If he suffered during the first eight years of his life, it was eclipsed by his creativity. Self-taught in drawing, in turning a sketch into a pattern and in transforming a pattern into a dress or shirt, he learned by trial and error, starting at three years old and graduating to online tutorials by middle school.

His interest in fashion started early. At seven, he read about the Titanic, then, with book open, studying ballgowns, he cut up socks and sewed them into mock-up dresses with buttons, sequins and fake gems.

“I’m figuring out how I can disguise myself as a woman,” he said, “and get on those lifeboats first.”

In reality, he struggles to keep himself afloat—but he tosses a life ring to others as if it’s second nature. In middle school, he befriended a girl the other kids ostracized. When the high-school art teacher yelled at a student with a learning disability, Iluka helped the boy. But he never asked his peers for help with math, or for a shoulder to cry on.

During middle school, his psychiatrist successfully weaned him off medication; he was thriving academically, and he enjoyed time with friends. He graduated from eighth grade, over 6 feet tall and headed to an honors high school.

I never imagined how hormones, stress and a pandemic could derail him.

By tenth grade, completing homework, reading, and leaving the house had become monumental, often impossible, tasks—even when he went back on medication. He picked at his skin, his weight dropped to 128 pounds, and he passed many days under his bedcovers, silent. When he did speak, he screamed about trying to find one reason to delay suicide. His psychiatrist, therapists and insurance provider considered his suicidal ideation and 15.8 BMI life-threatening: They agreed that he needed residential treatment.

His therapist recommended Rogers Behavioral Health, an adolescent residential OCD treatment center in Wisconsin. A five-hour drive and a five-hour intake interview later, the nurse said, “You have to say goodbye now. No family in the rooms.” She loaded Iluka’s suitcase, pillow and sketchpads onto a cart. Usually too cool for hugs, he held me tightly, our shirts wet with each other’s tears.

Every night he called me bawling, begging to come home. I promised that after this treatment the disorder would no longer control his life. After these calls, I’d curl up on the floor, hugging my giant dog and weeping into her back.

Ten days later, Iluka’s tears stopped. He began connecting with other residents. His team focused first on eliminating his excessively long bathing rituals, a success that remains two years later. He gained weight. He opened up to his team.

Dr. Anonymous, did you think these improvements indicated that he didn’t need to stay? Did the insurance company’s criteria take into account how easily a patient can slip backwards if suddenly ejected? Or that patients with severe OCD have multiple obsessions and compulsions to resolve before becoming functional?

Iluka’s psychiatrist at Rogers pointed to a complicated diagnosis: severe OCD with multiple subsets, ADHD, generalized anxiety disorder and depression.
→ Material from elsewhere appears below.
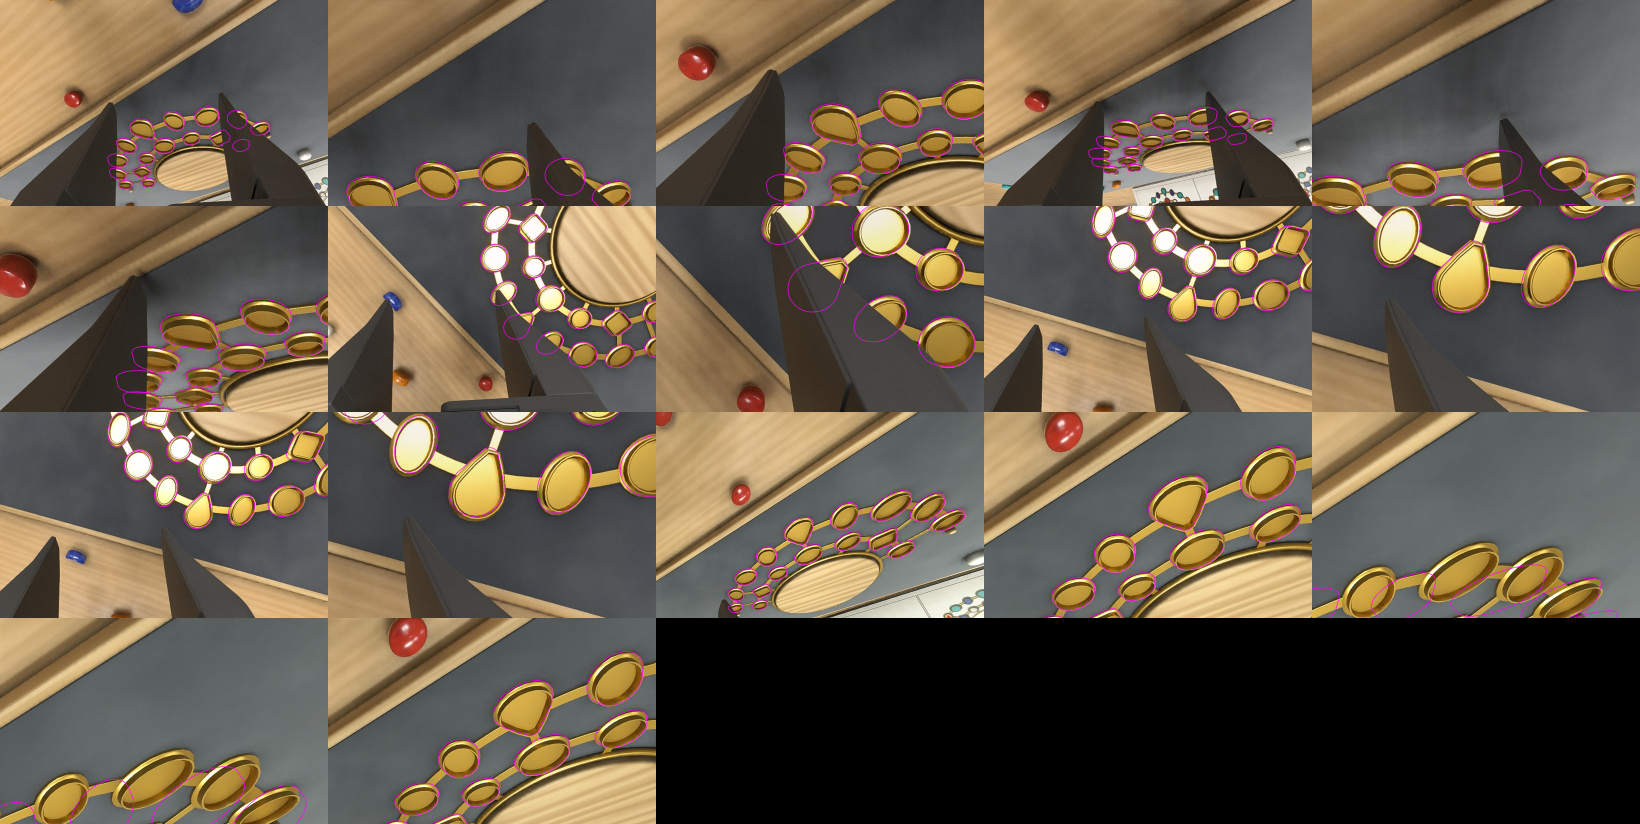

When the psychiatrist met with you for the final appeal, he was still in the process of adjusting Iluka’s medications.

I didn’t worry about denials; I had called the insurance company to check that my son could stay as long as needed. The woman on the phone said, “Generally, if we approve the first thirty days, we approve whatever the doctor requests.”

I assume that, like me, she didn’t know that my insurance provider was negotiating with another company to handle claims. On July 1, 2021, when Iluka was only a few weeks into treatment, the company you work for assumed control.

On July 8, at 4 pm, Rogers called me: The new insurance had booted Iluka out, denying the first two appeals. The staff at Rogers advised me to drive up on July 9 and be ready to retrieve Iluka, just in case his psychiatrist lost the final appeal, scheduled for that morning.

The phone call came on the road. Denied.

“Do you want to pay cash?” they asked.

It’s $1,000 a day. My entire monthly paycheck wouldn’t cover even a week.

So I picked Iluka up. When we returned home, I contacted every OCD therapist within sixty miles, only to be put on waiting lists or simply denied treatment, usually because his case was too severe. I did find a psychiatrist who prescribed five pharmaceuticals.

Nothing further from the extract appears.